Tak hanya itu, dia juga mengambil langkah 'bersih-bersih' koruptor di internal perusahaan. Langkah itu masih terus masifkan hingga sekarang.
"Saya yakin ini proyek lama, ya maksudnya bukan zaman saya karena itu kenapa zaman saya untuk karya-karya yang tidak sehat kita perbaiki. Kan kalau ada korupsi di karya-karya yah kita bekerjasama untuk kita pastikan oknum-oknumnya itu bertanggung jawab," tutur dia.
Kasus lama, kata Erick, menjadi beban. Lantaran direksi sebelumnya meninggalkan 'dosa masa lalu' yang harus diselesaikan dan dibenahi pemegang saham dan direksi saat ini.
Dia menegaskan persoalan lama jangan dipandang sebagai 'dosa' manajemen saat ini. Apalagi, membesar-besarkan perihal utang BUMN.
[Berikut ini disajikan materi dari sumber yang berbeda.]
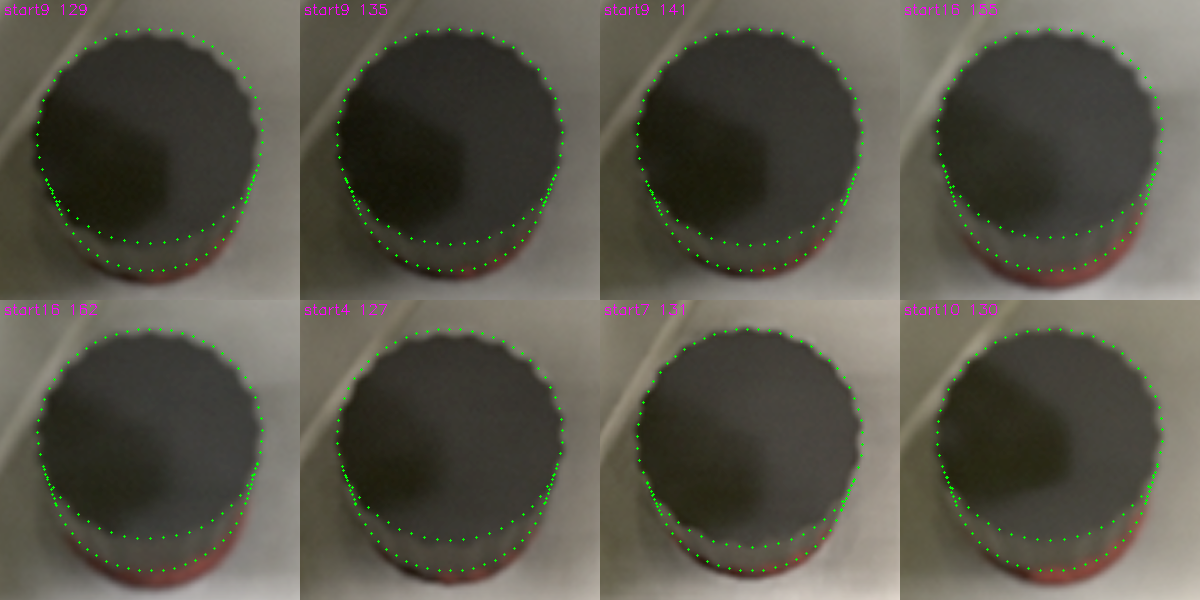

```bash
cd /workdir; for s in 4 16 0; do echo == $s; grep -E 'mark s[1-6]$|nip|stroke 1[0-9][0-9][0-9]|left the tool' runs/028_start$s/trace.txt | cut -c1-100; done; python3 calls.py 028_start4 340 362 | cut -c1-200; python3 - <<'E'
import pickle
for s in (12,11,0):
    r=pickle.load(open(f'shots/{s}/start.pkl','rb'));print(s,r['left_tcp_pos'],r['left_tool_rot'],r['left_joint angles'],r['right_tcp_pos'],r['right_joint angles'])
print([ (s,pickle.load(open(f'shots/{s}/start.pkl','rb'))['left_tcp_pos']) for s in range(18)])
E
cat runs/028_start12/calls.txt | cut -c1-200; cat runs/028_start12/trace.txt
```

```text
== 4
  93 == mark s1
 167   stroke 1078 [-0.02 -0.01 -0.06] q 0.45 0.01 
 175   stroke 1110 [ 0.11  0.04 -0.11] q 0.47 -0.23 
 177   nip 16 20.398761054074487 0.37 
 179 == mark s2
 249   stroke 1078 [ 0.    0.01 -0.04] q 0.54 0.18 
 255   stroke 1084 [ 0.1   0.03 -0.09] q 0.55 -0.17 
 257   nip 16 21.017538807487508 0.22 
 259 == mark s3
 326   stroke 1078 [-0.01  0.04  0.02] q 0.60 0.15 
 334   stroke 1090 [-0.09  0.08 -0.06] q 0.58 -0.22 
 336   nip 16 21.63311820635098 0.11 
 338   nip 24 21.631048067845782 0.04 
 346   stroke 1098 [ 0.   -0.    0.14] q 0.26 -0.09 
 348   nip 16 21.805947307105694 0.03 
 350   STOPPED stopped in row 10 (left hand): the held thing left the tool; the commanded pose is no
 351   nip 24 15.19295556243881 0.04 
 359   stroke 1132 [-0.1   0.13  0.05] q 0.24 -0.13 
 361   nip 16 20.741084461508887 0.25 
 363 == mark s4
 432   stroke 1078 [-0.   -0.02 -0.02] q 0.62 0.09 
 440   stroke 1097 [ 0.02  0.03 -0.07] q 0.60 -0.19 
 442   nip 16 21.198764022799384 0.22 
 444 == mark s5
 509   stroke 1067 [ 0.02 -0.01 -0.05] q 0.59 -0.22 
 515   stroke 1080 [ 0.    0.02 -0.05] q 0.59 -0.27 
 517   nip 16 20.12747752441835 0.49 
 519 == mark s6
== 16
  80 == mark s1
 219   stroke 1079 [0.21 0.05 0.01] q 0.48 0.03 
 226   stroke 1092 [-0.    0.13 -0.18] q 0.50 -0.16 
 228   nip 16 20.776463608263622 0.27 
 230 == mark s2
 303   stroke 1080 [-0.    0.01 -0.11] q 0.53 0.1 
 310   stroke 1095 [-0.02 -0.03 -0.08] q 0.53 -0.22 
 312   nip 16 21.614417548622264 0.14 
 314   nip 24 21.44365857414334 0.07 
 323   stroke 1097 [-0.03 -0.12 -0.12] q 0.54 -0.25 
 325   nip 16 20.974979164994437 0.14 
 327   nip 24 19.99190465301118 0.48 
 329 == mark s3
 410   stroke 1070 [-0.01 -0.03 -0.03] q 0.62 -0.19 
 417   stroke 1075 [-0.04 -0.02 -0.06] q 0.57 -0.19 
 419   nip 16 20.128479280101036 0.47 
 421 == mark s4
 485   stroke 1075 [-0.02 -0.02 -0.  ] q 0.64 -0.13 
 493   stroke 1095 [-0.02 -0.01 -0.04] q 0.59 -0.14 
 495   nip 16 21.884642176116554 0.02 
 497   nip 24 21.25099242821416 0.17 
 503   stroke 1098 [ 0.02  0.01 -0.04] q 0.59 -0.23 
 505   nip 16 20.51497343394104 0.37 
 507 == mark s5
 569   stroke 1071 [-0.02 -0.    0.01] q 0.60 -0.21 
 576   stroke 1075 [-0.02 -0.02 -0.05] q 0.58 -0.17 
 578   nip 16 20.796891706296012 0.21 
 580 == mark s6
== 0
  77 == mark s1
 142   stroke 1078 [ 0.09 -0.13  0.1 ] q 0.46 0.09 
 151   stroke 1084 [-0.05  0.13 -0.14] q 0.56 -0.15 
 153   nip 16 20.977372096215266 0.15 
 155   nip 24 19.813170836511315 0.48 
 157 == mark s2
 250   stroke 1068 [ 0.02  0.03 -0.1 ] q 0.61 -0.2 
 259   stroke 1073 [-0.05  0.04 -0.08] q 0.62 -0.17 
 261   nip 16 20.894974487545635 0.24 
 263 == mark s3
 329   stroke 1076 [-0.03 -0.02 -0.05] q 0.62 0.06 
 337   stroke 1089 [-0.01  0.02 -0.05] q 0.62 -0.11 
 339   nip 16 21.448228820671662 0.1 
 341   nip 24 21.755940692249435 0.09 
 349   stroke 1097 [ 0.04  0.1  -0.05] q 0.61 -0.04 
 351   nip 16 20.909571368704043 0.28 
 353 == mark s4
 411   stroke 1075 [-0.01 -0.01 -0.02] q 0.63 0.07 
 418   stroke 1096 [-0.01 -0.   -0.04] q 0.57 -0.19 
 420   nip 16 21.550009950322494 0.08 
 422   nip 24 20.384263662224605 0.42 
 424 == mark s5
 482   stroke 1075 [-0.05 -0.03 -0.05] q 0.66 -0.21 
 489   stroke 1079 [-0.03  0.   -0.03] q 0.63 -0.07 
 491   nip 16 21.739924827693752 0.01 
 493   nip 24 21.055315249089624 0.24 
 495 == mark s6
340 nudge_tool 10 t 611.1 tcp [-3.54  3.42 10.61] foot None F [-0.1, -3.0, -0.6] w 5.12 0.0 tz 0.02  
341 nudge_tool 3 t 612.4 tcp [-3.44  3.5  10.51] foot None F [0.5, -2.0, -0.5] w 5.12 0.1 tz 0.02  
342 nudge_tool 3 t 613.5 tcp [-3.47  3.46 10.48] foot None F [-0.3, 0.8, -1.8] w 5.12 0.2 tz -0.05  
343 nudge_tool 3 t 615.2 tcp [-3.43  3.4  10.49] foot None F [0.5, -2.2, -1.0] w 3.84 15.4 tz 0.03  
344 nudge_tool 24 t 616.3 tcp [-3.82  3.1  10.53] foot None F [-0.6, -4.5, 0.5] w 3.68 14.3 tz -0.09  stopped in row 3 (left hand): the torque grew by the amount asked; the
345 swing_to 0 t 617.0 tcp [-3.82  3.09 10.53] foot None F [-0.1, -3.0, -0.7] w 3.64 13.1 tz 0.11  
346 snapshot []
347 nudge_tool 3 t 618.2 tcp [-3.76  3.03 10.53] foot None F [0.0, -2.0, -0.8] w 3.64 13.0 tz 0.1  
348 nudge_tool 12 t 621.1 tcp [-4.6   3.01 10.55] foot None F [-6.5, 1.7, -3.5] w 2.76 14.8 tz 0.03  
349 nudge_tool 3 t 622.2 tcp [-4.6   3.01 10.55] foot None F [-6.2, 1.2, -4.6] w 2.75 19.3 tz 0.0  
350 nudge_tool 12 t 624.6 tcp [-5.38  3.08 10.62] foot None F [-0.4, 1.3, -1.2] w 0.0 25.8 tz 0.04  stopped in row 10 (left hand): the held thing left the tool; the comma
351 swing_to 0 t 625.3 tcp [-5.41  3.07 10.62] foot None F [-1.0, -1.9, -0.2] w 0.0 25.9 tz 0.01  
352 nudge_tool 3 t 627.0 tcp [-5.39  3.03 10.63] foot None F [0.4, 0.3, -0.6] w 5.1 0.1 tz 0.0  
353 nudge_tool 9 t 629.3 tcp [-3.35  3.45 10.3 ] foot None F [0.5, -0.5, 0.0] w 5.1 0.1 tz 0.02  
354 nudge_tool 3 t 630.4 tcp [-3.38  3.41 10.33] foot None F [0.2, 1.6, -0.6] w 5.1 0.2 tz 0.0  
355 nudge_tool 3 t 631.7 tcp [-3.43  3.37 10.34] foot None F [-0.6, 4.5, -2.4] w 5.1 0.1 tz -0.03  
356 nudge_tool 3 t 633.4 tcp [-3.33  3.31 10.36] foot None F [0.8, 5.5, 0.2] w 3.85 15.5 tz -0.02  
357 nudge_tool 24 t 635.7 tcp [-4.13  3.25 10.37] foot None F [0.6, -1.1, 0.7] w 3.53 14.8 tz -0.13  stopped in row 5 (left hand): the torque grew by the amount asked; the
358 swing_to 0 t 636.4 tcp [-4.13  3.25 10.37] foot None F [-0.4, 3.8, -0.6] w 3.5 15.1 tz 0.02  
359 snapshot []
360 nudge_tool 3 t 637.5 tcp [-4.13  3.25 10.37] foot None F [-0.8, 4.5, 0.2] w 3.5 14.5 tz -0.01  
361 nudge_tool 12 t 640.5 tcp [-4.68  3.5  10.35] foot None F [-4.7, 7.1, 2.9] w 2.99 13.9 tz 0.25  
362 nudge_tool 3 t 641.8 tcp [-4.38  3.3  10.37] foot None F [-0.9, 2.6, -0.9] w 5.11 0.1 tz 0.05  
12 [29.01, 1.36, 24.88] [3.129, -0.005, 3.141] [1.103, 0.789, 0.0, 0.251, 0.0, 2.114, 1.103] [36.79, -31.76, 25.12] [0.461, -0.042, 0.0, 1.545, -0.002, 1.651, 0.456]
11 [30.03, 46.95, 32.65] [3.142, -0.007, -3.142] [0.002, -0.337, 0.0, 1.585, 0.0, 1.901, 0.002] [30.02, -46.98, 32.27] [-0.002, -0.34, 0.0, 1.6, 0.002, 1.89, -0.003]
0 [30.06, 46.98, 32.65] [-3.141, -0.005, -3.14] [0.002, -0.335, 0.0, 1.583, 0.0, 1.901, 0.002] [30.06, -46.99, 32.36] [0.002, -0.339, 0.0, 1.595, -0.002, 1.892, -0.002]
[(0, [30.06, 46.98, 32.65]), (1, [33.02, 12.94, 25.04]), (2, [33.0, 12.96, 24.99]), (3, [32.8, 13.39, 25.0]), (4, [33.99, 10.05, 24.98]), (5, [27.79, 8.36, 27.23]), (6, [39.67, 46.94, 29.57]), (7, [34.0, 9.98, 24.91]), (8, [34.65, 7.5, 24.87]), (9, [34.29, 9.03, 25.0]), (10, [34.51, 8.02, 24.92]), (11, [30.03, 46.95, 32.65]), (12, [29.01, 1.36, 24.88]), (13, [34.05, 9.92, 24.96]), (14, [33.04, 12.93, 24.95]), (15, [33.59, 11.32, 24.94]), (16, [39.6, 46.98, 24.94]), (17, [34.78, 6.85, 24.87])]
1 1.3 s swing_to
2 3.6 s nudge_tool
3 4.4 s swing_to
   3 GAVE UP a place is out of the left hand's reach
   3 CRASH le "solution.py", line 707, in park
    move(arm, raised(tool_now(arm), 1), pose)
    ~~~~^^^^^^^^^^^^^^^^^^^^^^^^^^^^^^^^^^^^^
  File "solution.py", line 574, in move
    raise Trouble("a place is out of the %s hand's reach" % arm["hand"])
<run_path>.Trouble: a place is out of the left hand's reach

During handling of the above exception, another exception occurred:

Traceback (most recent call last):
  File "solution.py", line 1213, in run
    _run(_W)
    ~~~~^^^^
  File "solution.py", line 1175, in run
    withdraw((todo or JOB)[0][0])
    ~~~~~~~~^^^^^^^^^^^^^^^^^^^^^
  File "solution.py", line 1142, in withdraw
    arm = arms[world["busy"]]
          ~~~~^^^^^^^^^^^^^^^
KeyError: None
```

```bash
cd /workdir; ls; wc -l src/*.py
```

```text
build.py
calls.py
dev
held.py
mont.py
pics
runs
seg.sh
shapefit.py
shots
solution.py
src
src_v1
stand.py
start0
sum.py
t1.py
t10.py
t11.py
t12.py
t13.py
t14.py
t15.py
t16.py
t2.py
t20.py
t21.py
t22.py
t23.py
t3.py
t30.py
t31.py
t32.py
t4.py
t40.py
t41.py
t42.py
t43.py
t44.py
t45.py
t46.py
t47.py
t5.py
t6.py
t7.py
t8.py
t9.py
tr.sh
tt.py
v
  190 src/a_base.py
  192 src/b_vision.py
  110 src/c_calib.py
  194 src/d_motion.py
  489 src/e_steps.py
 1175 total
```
"Supaya gini lho, beban hari ini seakan-akan tercerminkan ini dosa hari ini. Ini selalu kalau saya cek dari data-data, persepsi, seakan-akan BUMN ini utangnya jumbo. Padahal kalau kita lihat, utang BUMN itu Rp1.600 triliun, modalnya Rp m3.200 triliun, tapi tidak pernah ada yang nulis modal jumbo, pasti cuma hutang jumbo, sama juga ketika kita bicara utang BUMN, seakan-akan BUMN ini bangkrut semua," kata Erick.